Ninguno de esos aspectos guarda relación con los temas que por mandato del artículo 502 de la Ley 906 de 2004 debe corroborar la Corporación dentro del trámite de extradición, esto es, la identidad del solicitado, la validez formal de la documentación presentada, el principio de doble incriminación y la equivalencia de la providencia extranjera con la resolución de acusación colombiana.
Además, si el propósito de la defensa es controvertir o desvirtuar la situación fáctica referida en el indictment (solicitudes segunda y quinta), debe hacerlo ante la autoridad judicial foránea por cuanto la participación de la Colegiatura en el trámite no está encaminada a comprobar si los hechos imputados ocurrieron, si son típicos, antijurídicos y culpables, si el solicitado es responsable, si los medios probatorios acopiados son suficientes para construir una decisión desfavorable, aspectos ajenos al objeto del concepto y cuyo escenario natural para ser reivindicados por la defensa es el proceso penal base de la solicitud.

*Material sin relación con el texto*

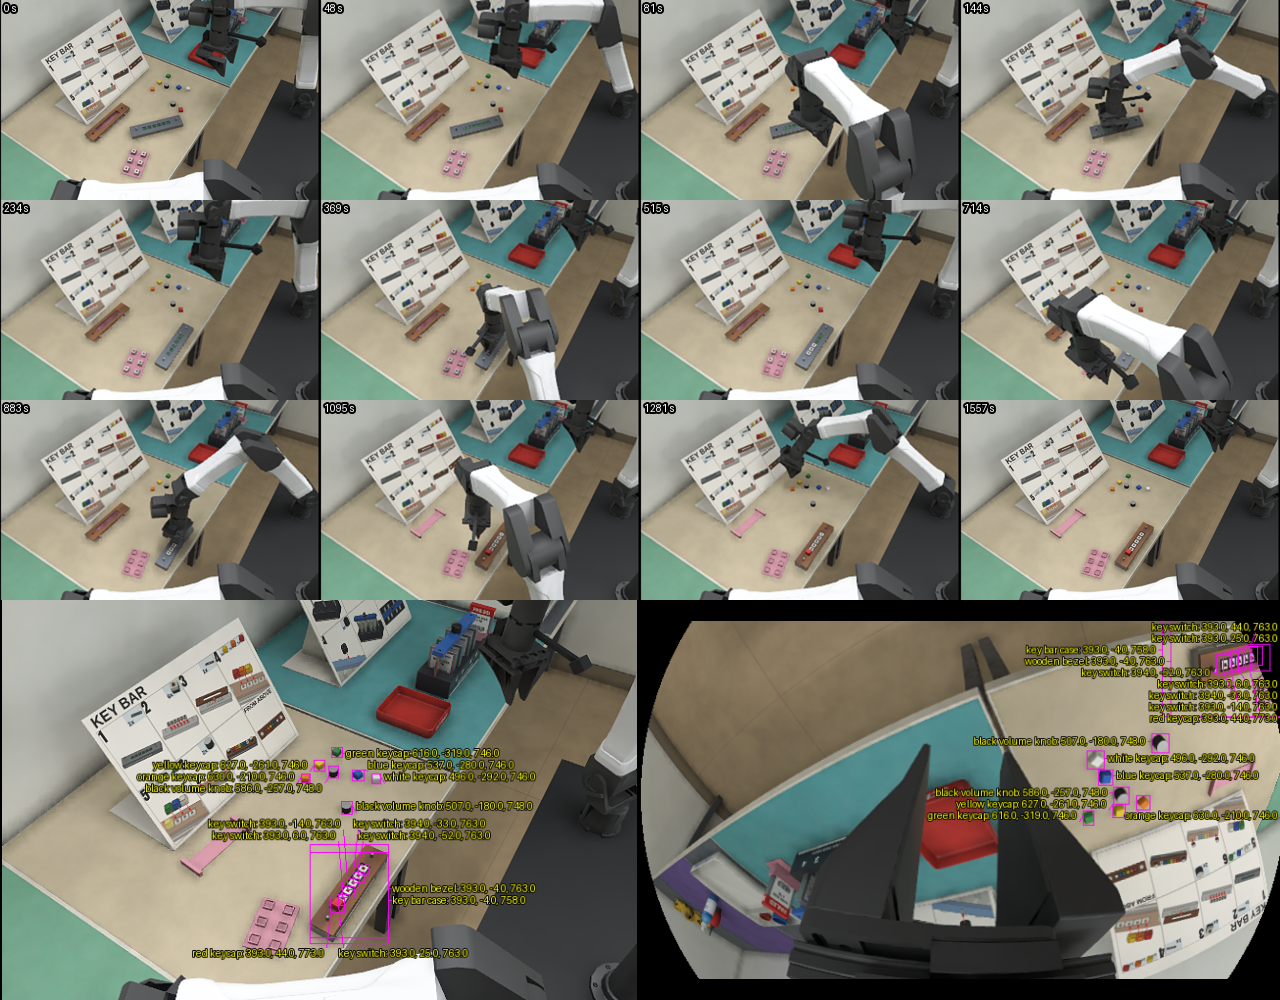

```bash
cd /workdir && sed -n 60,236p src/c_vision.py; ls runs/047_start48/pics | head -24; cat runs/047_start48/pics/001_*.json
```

Igual ocurre con las peticiones orientadas a establecer si el solicitado posee alguna propiedad o producto financiero en Colombia, si tiene antecedentes penales o si constituye un peligro para alguna persona, pues no constituye objeto del trámite establecer las características personales del requerido, excepto su identidad, aspecto sobre el cual no se ha planteado ninguna duda.
Los medios de convicción impetrados para establecer la legalidad de las interceptaciones mencionadas en el requerimiento, también carece de pertinencia de cara al objeto del trámite de extradición y, por tanto, es la autoridad judicial requirente quien debe determinar la validez de las pruebas que se harán valer en esa actuación. Así mismo, las entidades nacionales que prestaron la cooperación judicial al gobierno de los Estados Unidos podrán informar al interesado los fundamentos de la misma.
Cuestión final
En firme esta determinación, de conformidad con lo dispuesto en el inciso final del artículo 500 de la Ley 906 de 2004, se dejará el expediente en Secretaría de la Sala por el término de cinco (5) días a disposición de los intervinientes para que presenten sus alegatos finales.
En mérito de lo expuesto, LA CORTE SUPREMA DE JUSTICIA, SALA DE CASACIÓN PENAL,
RESUELVE
1º. NEGAR por improcedentes los medios de convicción solicitados por la defensa.
2º. En firme esta determinación, se correrá traslado por cinco (5) días a los intervinientes dentro de este trámite, para que presenten sus alegatos de acuerdo a lo dispuesto en el inciso final del artículo 500 de la Ley 906 de 2004.
Contra esta decisión procede el recurso de reposición.
Notifíquese y Cúmplase
JOSÉ LEONIDAS BUSTOS MARTÍNEZ
JOSÉ LUIS BARCELÓ CAMACHO FERNANDO ALBERTO CASTRO CABALLERO
SIGIFREDO ESPINOSA PÉREZ MARÍA DEL ROSARIO GONZÁLEZ MUÑOZ
AUGUSTO J. IBÁÑEZ GUZMÁN LUIS GUILLERMO SALAZAR OTERO
JULIO ENRIQUE SOCHA SALAMANCA JAVIER ZAPATA ORTÍZ
Excusa justificada
NUBIA YOLANADA NOVA GARCÍA
Secretaria
1 En el presente caso se siguen las pautas de la Ley 906 de 2004 por cuanto los hechos que sustentan la petición de extradición acaecieron en vigencia de esa normatividad.
2 Cfr. Folio 38 carpeta anexa.
3 Recuérdese cómo la Corporación ha decantado que la prueba es conducente cuando ostenta la aptitud legal para forjar certeza en el juzgador, lo cual presupone que el medio de convicción esté autorizado en el procedimiento; es pertinente cuando guarda relación con los hechos, objeto y fines de la investigación o el juzgamiento; es racional cuando es realizable dentro de los parámetros de la razón y, por último, es útil cuando reporta algún beneficio, por oposición a lo superfluo o innecesario.